La notte di Italia Germania
Bruno Mastengo è al settimo cielo: suo figlio è stato preso nella squadra esordienti del Granda Calcio. Ora Samuele potrà dimostrare a tutti il suo talento. E gli osservatori delle grandi squadre di serie A non potranno fare a meno di notarlo, perché Samuele è forte e si mangia gli avversari come i biscotti a colazione. C’è solo una cosa che disturba Bruno. Si tratta dell’allenatore di Samuele: Stefano Seri. Un uomo più o meno della sua età, non troppo alto, rosso di capelli. E con quel maledetto ciondolo che gli penzola dal collo: un dente di tigre. I ricordi, molesti, tornano ad affollare la mente di Bruno. Perché lui, in un passato che sembrava ormai lontano, ha conosciuto Stefano. Nell’estate dell’ottantadue, per essere precisi: l’estate dell’Italia Campione del Mondo. Un destino tragico e beffardo li aveva portati a condividere la stessa stanza del reparto pediatria all’ospedale Santa Croce di Cuneo. E Stefano gli fece qualcosa, quella notte in ospedale. La notte della finalissima. La notte di Italia-Germania. Qualcosa di terribile. E ora quel qualcosa torna a perseguitare Bruno. E di mezzo potrebbe andarci anche suo figlio.
Hai letto anche tu il libro? Lasciaci un commento…

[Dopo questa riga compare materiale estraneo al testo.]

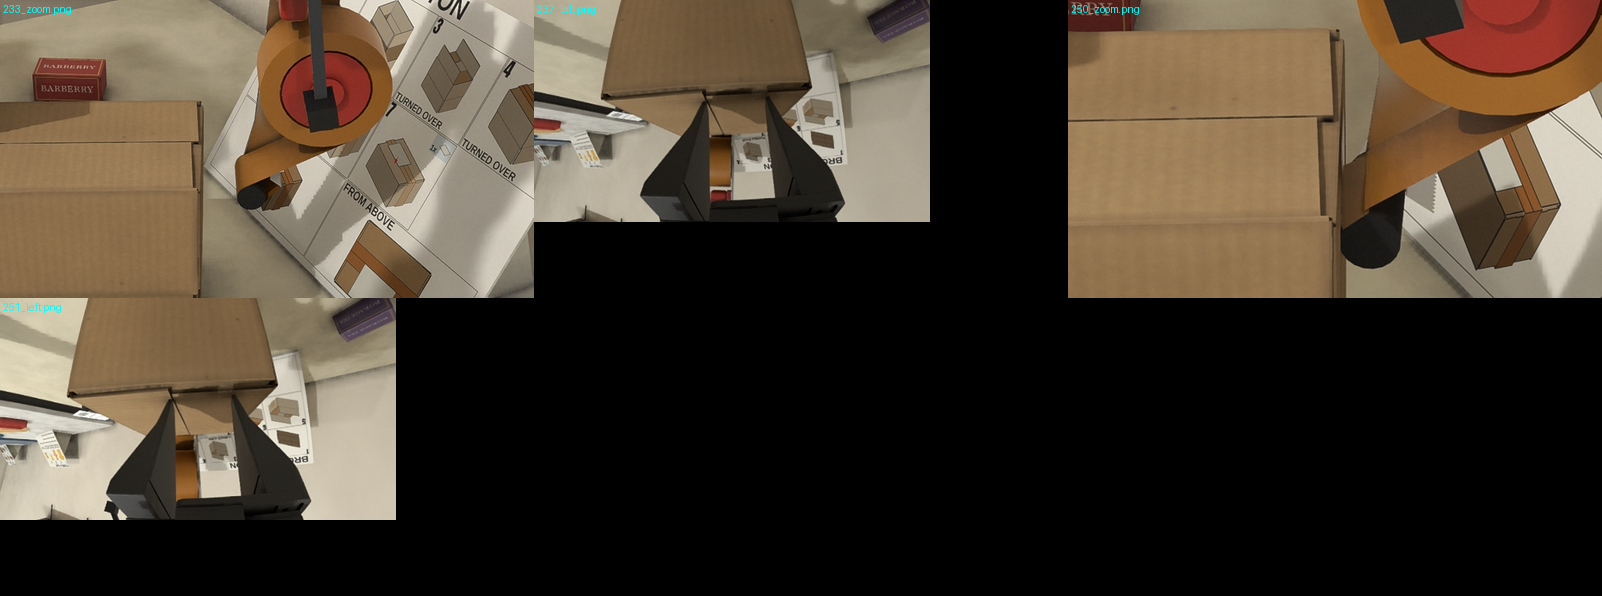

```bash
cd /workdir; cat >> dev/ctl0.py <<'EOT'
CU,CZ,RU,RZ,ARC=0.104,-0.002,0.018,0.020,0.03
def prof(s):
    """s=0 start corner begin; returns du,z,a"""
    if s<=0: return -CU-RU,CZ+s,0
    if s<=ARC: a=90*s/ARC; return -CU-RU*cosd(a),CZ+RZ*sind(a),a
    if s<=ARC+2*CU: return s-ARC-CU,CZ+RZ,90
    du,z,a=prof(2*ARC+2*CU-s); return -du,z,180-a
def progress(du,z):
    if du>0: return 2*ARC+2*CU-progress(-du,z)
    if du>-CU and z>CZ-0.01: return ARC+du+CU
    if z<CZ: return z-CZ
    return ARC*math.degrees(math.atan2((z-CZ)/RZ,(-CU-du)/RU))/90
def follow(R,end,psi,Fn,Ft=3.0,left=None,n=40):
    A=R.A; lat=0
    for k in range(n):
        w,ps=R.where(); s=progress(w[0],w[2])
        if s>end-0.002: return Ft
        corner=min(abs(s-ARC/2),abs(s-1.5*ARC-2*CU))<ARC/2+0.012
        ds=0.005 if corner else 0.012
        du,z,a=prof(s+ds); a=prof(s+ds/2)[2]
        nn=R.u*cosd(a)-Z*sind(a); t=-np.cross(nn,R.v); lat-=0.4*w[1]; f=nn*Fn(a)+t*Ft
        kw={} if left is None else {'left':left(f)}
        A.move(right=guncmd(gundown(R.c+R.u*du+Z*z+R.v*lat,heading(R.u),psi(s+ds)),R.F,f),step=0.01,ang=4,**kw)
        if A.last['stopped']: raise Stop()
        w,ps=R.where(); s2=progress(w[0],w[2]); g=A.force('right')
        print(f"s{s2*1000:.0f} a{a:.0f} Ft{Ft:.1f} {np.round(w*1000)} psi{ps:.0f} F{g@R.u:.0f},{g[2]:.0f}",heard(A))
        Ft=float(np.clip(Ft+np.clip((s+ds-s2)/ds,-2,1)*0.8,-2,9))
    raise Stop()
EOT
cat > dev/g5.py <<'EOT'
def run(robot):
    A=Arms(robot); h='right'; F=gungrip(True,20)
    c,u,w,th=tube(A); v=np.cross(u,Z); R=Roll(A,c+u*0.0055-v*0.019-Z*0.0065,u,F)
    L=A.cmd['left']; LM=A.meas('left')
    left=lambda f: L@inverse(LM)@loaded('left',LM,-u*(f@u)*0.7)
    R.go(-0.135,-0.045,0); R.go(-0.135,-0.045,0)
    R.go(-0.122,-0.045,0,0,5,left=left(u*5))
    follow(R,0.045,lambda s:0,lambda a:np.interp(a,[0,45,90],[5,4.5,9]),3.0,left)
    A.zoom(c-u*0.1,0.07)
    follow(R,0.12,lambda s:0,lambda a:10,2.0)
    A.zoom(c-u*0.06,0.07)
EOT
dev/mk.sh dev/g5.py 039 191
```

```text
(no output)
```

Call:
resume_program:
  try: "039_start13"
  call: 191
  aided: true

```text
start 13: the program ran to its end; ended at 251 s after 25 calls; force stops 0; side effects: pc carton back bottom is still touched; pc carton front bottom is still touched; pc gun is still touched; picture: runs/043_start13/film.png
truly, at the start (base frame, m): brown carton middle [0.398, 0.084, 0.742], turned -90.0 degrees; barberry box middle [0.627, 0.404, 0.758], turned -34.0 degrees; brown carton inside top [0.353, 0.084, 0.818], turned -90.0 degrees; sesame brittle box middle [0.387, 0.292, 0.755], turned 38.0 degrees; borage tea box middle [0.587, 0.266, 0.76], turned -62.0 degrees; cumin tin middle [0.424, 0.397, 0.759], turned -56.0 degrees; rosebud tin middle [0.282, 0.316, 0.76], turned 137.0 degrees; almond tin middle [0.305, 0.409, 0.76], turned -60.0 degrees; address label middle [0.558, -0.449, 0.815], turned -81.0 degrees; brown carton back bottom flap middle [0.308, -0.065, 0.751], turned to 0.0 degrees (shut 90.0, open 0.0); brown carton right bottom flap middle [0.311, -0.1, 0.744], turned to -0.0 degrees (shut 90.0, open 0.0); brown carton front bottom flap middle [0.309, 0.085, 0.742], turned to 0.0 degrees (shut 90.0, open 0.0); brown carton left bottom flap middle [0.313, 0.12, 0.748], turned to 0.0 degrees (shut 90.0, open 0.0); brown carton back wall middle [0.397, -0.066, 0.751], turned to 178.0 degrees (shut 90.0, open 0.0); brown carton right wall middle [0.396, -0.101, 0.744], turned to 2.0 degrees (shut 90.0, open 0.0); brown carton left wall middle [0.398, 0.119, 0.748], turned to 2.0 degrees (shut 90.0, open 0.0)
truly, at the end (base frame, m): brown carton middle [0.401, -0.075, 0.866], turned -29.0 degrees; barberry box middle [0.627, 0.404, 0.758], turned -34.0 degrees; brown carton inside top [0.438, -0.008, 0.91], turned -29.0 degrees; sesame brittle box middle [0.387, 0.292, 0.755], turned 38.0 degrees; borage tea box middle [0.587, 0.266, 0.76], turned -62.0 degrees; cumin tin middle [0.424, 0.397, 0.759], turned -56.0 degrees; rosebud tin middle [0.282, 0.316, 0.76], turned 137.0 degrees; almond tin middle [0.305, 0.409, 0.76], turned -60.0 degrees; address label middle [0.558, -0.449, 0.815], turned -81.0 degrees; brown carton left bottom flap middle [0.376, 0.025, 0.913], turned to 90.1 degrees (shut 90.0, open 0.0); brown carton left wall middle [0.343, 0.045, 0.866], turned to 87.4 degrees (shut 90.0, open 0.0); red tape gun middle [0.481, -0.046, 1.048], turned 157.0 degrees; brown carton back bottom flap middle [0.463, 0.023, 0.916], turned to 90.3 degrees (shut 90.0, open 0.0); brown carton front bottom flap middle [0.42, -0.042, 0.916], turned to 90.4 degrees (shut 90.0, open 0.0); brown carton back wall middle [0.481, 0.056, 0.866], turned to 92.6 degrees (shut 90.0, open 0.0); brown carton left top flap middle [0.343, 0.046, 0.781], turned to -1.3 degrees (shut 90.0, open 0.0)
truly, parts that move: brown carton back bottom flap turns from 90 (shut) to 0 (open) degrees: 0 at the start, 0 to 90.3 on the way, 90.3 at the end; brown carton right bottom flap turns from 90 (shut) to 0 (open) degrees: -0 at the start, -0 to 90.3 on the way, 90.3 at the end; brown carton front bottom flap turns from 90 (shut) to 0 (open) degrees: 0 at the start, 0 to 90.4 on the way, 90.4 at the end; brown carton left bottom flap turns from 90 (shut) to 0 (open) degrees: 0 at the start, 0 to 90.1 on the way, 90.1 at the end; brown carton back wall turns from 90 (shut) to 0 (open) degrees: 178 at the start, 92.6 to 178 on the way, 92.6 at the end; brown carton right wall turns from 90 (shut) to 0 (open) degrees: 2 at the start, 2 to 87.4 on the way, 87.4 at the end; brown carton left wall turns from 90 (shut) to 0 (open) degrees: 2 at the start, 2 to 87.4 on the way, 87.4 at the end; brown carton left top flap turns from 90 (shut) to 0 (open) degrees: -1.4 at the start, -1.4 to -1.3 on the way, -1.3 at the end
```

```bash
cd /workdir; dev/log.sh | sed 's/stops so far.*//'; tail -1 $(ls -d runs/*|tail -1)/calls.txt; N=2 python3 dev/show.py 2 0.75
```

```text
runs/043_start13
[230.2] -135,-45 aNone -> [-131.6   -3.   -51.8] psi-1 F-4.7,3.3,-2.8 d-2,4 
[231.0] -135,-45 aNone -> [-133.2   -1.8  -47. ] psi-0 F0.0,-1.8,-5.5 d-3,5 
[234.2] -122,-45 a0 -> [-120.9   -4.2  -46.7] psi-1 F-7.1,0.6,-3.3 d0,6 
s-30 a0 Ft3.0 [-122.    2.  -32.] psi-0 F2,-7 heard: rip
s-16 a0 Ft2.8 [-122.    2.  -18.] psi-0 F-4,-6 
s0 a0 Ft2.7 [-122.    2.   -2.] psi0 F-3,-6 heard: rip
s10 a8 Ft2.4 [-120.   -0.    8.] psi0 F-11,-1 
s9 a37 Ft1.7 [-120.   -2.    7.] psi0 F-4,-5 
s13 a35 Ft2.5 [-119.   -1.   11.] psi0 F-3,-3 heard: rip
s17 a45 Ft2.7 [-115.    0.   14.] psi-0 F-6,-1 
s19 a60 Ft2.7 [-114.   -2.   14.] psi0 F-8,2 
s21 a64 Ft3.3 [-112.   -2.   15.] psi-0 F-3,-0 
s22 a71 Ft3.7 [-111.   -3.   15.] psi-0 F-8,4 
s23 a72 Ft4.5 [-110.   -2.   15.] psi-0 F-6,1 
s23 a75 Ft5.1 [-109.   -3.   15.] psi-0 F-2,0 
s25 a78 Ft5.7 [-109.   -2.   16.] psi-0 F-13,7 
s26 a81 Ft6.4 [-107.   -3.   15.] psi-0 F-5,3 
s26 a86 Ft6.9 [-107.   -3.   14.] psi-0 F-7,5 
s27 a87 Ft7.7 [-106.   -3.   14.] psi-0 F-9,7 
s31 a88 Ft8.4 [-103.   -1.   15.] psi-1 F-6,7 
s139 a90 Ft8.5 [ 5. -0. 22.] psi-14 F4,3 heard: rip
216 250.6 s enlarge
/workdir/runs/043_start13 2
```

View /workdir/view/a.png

Per me che sono nato una decina di anni prima di Maurizio Cometto, autore del libro che si recensisce, la notte di Italia Germania per definizione è quella del 17 giugno 1970, in cui si disputò “ el partido del siglo”, non quella, pur indimenticabile, dell’11 luglio 1982 attorno a cui ruota la trama del romanzo.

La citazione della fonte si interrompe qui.